Engaging Content: The letter is filled with intriguing promises about revealing the past and future, which maintains interest and aligns well with the myth of Oedipus.

Repetition for Emphasis: The repeated assurance that "Your past and your future will come to pass exactly as I inform you that it will" reinforces the oracle's authority and the inevitability of fate.

Areas for Improvement:
Consistency in Tone: While the tone is generally fitting, some modern phrases or expressions occasionally slip in, such as "I am doing all that I can to persuade you to come." Keeping the language consistently archaic and formal would enhance the authenticity.

Character Introduction: Introducing Loki as the Oracle of Delphi can be a bit confusing since Loki is a figure from Norse mythology, not Greek. Clarifying why Loki is in this role or choosing a Greek figure might help maintain coherence.

Conciseness and Clarity: The letter could be more concise in certain sections. Repetition is useful, but some phrases and sentences could be tightened to improve readability without losing the essence of the message.

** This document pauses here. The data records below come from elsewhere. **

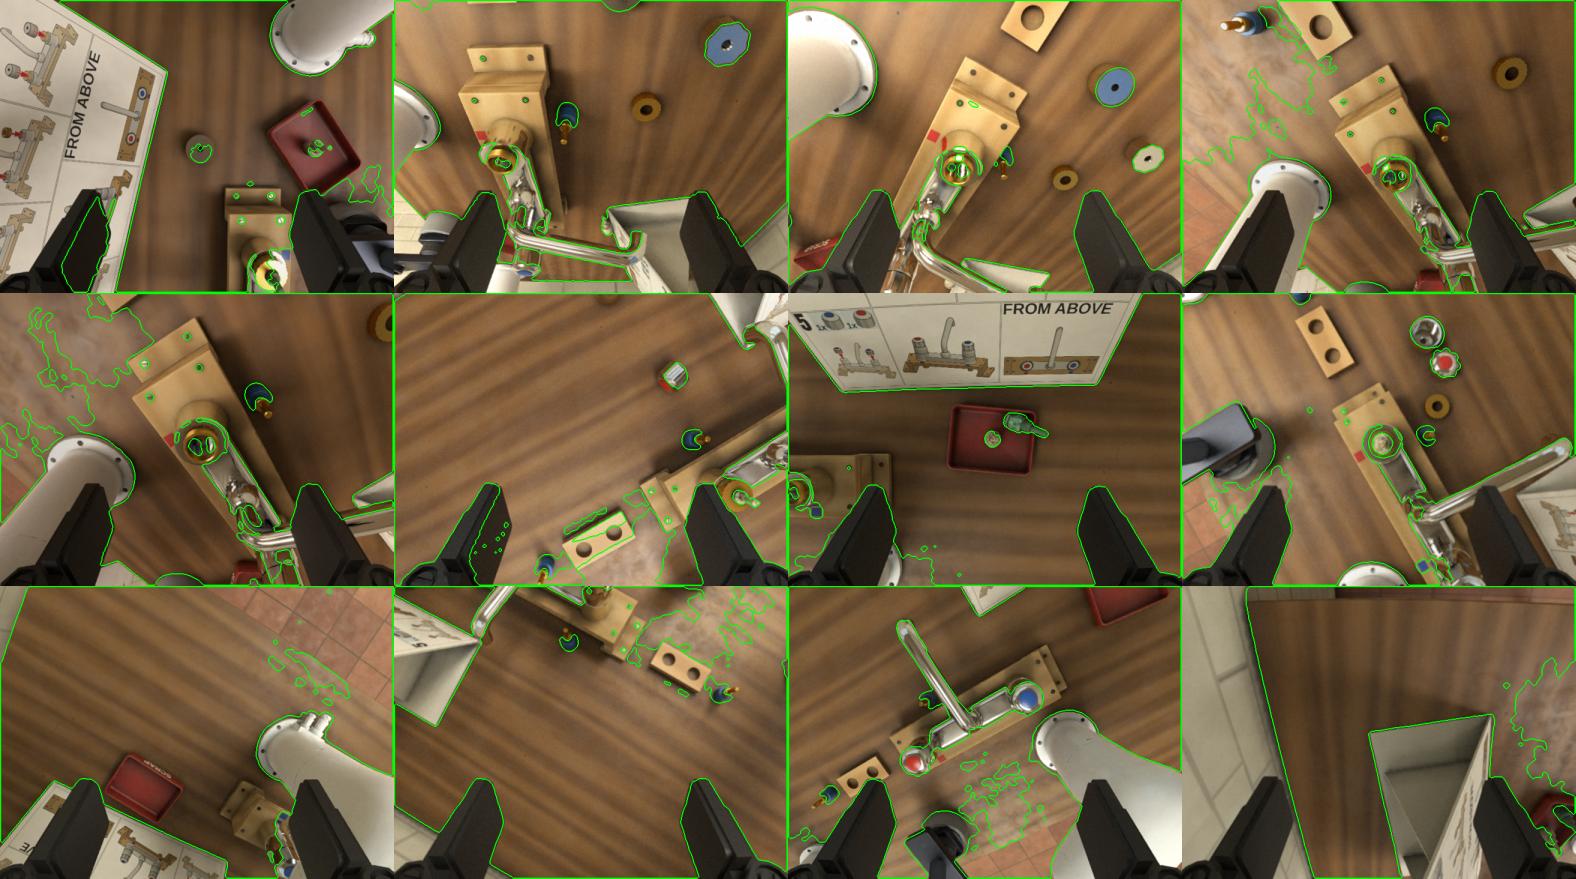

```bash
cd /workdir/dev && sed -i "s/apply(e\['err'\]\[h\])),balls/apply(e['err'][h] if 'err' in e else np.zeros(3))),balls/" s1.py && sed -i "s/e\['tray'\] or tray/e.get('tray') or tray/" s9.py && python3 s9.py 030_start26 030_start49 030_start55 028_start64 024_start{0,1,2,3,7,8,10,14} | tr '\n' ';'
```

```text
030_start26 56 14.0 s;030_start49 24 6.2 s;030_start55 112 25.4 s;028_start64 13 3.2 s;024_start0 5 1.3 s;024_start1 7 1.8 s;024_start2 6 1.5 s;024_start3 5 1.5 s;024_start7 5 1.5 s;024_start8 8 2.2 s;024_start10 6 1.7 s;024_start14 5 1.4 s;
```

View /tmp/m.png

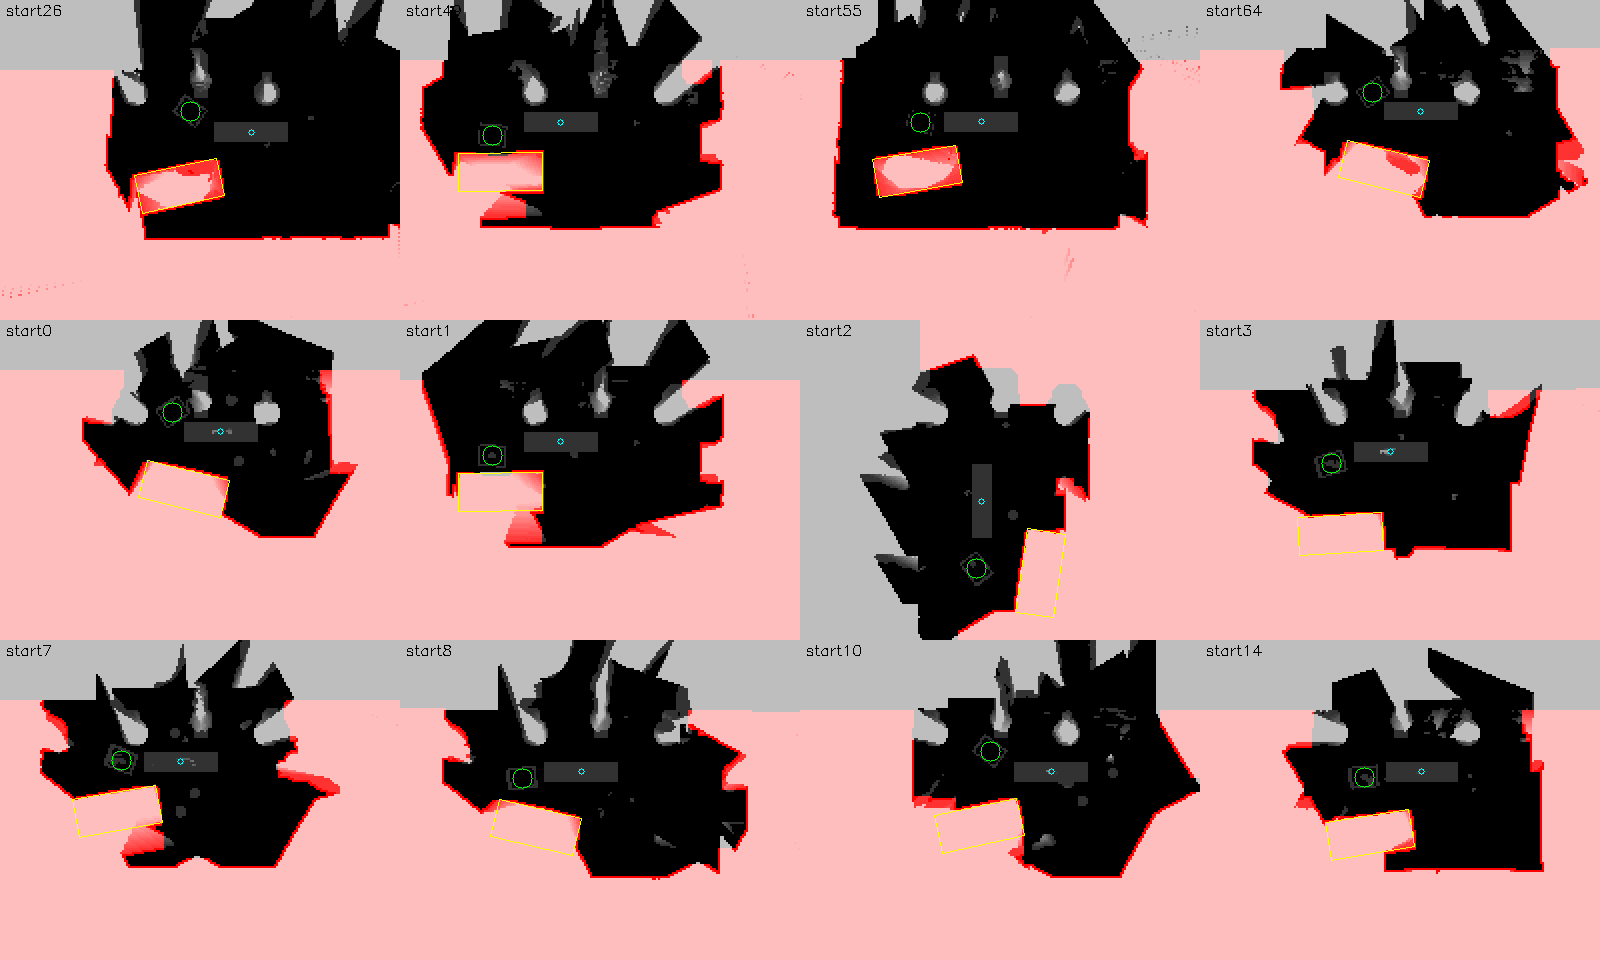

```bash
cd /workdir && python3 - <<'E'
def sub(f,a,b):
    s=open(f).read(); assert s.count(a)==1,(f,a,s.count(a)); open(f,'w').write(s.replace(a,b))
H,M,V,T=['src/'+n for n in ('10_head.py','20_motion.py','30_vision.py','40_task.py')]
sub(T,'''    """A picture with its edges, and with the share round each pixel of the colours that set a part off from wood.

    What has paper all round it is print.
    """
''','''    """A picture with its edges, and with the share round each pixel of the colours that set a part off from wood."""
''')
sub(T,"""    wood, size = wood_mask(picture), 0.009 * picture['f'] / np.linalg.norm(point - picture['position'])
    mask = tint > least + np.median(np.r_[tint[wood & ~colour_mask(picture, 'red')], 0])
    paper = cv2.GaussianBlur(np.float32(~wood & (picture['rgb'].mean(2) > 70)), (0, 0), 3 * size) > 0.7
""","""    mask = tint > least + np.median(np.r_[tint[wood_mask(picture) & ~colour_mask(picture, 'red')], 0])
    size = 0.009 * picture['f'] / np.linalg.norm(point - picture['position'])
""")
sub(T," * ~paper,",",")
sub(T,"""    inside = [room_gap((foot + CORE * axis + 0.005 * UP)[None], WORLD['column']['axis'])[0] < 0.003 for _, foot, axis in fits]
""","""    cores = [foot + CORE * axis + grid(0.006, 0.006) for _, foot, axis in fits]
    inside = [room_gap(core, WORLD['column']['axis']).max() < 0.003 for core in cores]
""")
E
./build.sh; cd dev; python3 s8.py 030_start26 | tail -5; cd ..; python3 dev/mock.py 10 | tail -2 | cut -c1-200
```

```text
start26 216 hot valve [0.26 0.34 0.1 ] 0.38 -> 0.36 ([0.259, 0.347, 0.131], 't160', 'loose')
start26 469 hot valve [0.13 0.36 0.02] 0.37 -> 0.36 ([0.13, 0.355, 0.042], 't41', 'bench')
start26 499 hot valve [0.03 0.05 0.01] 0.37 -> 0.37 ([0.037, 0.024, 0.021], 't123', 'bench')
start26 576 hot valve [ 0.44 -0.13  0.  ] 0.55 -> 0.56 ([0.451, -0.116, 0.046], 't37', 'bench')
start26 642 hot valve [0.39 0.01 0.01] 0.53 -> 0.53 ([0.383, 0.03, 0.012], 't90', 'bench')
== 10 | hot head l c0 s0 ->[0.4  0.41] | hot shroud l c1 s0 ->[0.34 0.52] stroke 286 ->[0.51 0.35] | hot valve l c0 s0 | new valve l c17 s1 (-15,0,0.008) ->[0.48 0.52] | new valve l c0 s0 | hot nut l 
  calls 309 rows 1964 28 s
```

Emotional Connection: While the letter is informative, adding more emotional depth could make it more compelling. Exploring the personal stakes for Oedipus in greater detail might create a stronger emotional impact.

Suggested Edits:
Tone Consistency:

Original: "I am doing all that I can to persuade you to come."
Suggested: "I implore you, Oedipus, to heed my summons and seek the truth that awaits you."
Character Introduction:

Original: "I am the Oracle of Delphi, Loki, and I heard about your desire to come visit me."
Suggested: "I am the Oracle of Delphi, anointed by the gods to reveal the mysteries of your fate."
Conciseness and Clarity:

Original: "Do not think that by ignoring what you already know in your heart will create a different end than the one I will tell you."
Suggested: "Ignoring your heart's truth will not alter the fate I reveal."
Emotional Connection:

Original: "Your fate is mixed with adventure, unimaginable events, unexpected people, and intriguing mysteries."
Suggested: "Your fate intertwines with adventure, heartache, and profound revelations. Embrace it, for it is the path the gods have chosen for you."
Overall, your letter does a great job of capturing the mythical essence and drawing Oedipus into the narrative. With a few adjustments for tone consistency, character alignment, conciseness, and emotional depth, it can become even more engaging and powerful.

WriterRick (WdC SuperPower Reviewers Group)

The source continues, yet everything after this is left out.